Toutefois, excepté à proximité de certaines antennes radios militaires, difficile de mettre en évidence "l’effet Frey" hors des laboratoires. En outre, pour diriger le faisceau d’ondes sur une cible, il faut que celle-ci soit "à vue"… Dans un article publié dans la revue Nature en 2012, Sharon Weinberger, journaliste spécialiste des questions de défense, relatait les innombrables tentatives ratées pour concevoir des armes "micro-ondes" utilisables. Elle explique qu’une arme tirant profit d’un avatar de l’effet Frey a bel et bien été expérimentée dans les années 1990, mais dût être abandonnée en raison du volume absurde du système permettant de refroidir les aimants. Au final, l’arme fut jugée incapable de faire du mal à qui que ce soit… excepté toutefois aux finances publiques.

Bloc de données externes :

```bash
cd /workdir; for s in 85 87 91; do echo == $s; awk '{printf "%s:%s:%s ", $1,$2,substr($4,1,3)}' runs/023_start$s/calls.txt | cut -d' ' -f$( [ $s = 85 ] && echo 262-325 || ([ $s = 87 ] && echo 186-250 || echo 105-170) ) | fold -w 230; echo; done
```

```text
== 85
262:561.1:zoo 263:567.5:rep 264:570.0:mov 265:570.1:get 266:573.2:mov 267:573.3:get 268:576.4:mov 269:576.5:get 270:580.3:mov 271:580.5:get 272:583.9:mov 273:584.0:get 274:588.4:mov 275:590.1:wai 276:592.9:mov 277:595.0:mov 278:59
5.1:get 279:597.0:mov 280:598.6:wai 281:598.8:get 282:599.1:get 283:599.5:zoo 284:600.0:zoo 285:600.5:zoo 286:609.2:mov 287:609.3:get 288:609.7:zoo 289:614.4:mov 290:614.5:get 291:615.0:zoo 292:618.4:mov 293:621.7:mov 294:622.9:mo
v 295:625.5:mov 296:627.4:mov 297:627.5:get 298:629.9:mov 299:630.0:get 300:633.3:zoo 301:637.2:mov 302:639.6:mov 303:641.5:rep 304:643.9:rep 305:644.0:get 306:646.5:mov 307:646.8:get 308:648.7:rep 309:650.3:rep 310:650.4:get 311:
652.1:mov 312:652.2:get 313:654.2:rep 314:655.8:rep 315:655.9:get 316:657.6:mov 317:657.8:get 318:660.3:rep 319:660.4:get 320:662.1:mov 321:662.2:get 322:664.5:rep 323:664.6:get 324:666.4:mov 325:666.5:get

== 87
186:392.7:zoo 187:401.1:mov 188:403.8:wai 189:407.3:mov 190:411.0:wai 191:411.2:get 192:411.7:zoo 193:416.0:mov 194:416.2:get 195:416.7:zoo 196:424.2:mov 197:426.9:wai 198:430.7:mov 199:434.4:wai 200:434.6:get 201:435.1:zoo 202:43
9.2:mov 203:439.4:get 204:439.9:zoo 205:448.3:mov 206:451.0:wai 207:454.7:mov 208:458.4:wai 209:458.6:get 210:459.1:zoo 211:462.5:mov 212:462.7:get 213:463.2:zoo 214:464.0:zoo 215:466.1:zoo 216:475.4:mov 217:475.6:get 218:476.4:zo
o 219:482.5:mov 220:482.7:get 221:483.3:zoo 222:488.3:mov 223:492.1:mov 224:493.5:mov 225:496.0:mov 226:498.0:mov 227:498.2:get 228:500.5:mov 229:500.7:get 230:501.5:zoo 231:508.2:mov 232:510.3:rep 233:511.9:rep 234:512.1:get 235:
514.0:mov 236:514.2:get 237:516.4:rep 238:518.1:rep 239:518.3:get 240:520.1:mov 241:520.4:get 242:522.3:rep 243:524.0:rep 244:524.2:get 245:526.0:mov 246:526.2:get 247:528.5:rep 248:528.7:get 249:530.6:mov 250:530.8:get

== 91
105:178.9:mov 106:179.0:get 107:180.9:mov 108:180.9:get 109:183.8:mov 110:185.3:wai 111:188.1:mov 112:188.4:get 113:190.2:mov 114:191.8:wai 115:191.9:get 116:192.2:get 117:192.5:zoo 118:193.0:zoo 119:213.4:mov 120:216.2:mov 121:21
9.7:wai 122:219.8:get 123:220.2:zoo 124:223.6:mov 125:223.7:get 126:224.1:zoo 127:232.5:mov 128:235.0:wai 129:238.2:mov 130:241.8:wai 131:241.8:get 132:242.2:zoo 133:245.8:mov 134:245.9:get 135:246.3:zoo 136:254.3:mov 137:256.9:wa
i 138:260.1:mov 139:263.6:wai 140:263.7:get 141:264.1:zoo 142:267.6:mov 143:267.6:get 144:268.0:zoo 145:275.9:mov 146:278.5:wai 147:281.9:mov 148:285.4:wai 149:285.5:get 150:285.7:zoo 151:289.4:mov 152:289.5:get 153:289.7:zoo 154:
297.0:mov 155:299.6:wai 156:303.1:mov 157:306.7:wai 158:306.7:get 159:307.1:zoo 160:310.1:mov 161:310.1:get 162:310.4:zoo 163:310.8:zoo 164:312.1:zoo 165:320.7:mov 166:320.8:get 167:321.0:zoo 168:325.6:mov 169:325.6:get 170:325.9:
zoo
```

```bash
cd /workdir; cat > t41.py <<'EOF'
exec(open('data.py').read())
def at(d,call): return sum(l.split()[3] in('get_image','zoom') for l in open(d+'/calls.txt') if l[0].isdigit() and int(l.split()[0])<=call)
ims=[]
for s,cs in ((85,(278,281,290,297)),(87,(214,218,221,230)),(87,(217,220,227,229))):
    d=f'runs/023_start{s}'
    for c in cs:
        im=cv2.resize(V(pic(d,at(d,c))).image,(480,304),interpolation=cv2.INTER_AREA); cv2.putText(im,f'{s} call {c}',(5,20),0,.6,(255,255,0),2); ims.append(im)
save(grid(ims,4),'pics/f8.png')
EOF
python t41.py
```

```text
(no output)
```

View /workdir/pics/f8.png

Si les recherches militaires se sont poursuivies, leur fruit principal fut la déception. Sharon Weinberger évoque ainsi un dispositif destiné à être déployé sur les champs de bataille qui, pour pouvoir fonctionner, nécessitait d’être porté à une température de -269°C, "au terme d’un processus nécessitant 16 heures".
Une arme qui permet de passer un moment agréable sous la pluie
L’arme la plus aboutie née de toutes ces recherches est l’ADS (pour Active Denial System), sorte de tank émettant un faisceau de micro-ondes à 95 gigahertz en direction d’une foule. À cette fréquence, le rayonnement pénètre à moins d'un demi-millimètre sous la peau, pour créer une sensation de brûlure transitoire pour inciter à prendre la fuite.
Une vidéo saisissante des performances de l’ADS est souvent présentée pour démontrer les progrès de la technologie militaire sur les micro-ondes (voir ci-dessous). Il n’est toutefois pas inutile de noter que lors de la toute première présentation de l’ADS à la presse, un jour pluvieux, l’humidité ambiante avait absorbé les micro-ondes. "Les journalistes volontaires ont constaté que la chaleur produite dans ces conditions était très agréable", s’amuse Weinberger. En dépit de l’efficacité relative de l’appareil, "personne ne semble en vouloir". Là encore, "sa taille massive, sa consommation d'énergie et sa complexité technique le rendent effectivement inutilisable sur un champ de bataille."
La plausibilité d’un danger lié à des armes micro-ondes est telle que Philip Coyle, ancien directeur associé de la sécurité nationale et des affaires internationales à la Maison-Blanche, a déclaré qu’il préférerait que "les terroristes consacre tout leur temps à travailler sur [une telle arme] plutôt que sur des voitures piégées !"
Toutes les pistes ont-elles été explorées ?
Si l’on écarte les similitudes relatives avec "l’effet Frey", peu d’arguments subsisteraient en faveur de la piste d’une "arme micro-ondes" dans l’affaire des diplomates.
Interrogée par CNN, une source proche du dossier concède qu’il n’y a, pour l’heure "aucun élément concret pour appuyer" ce qui n’est "qu’une théorie".
Faut-il conclure qu’aucune piste sérieuse n’existe aujourd’hui pour expliquer les symptômes rapportés par les diplomates canadiens et étasuniens ? En réalité, une hypothèse très plausible – parce que cohérente non seulement avec l’état des connaissances scientifiques actuelles, mais également avec le contexte de l’affaire – a été avancée il y a de très nombreux mois par plusieurs chercheurs. Celle-ci fera l’objet du dernier volet de notre série.
[1] Allan H. Frey, "Human auditory system response to modulated electromagnetic energy". Journal of Applied Physiology, 1962. 17(4), pp. 689-692.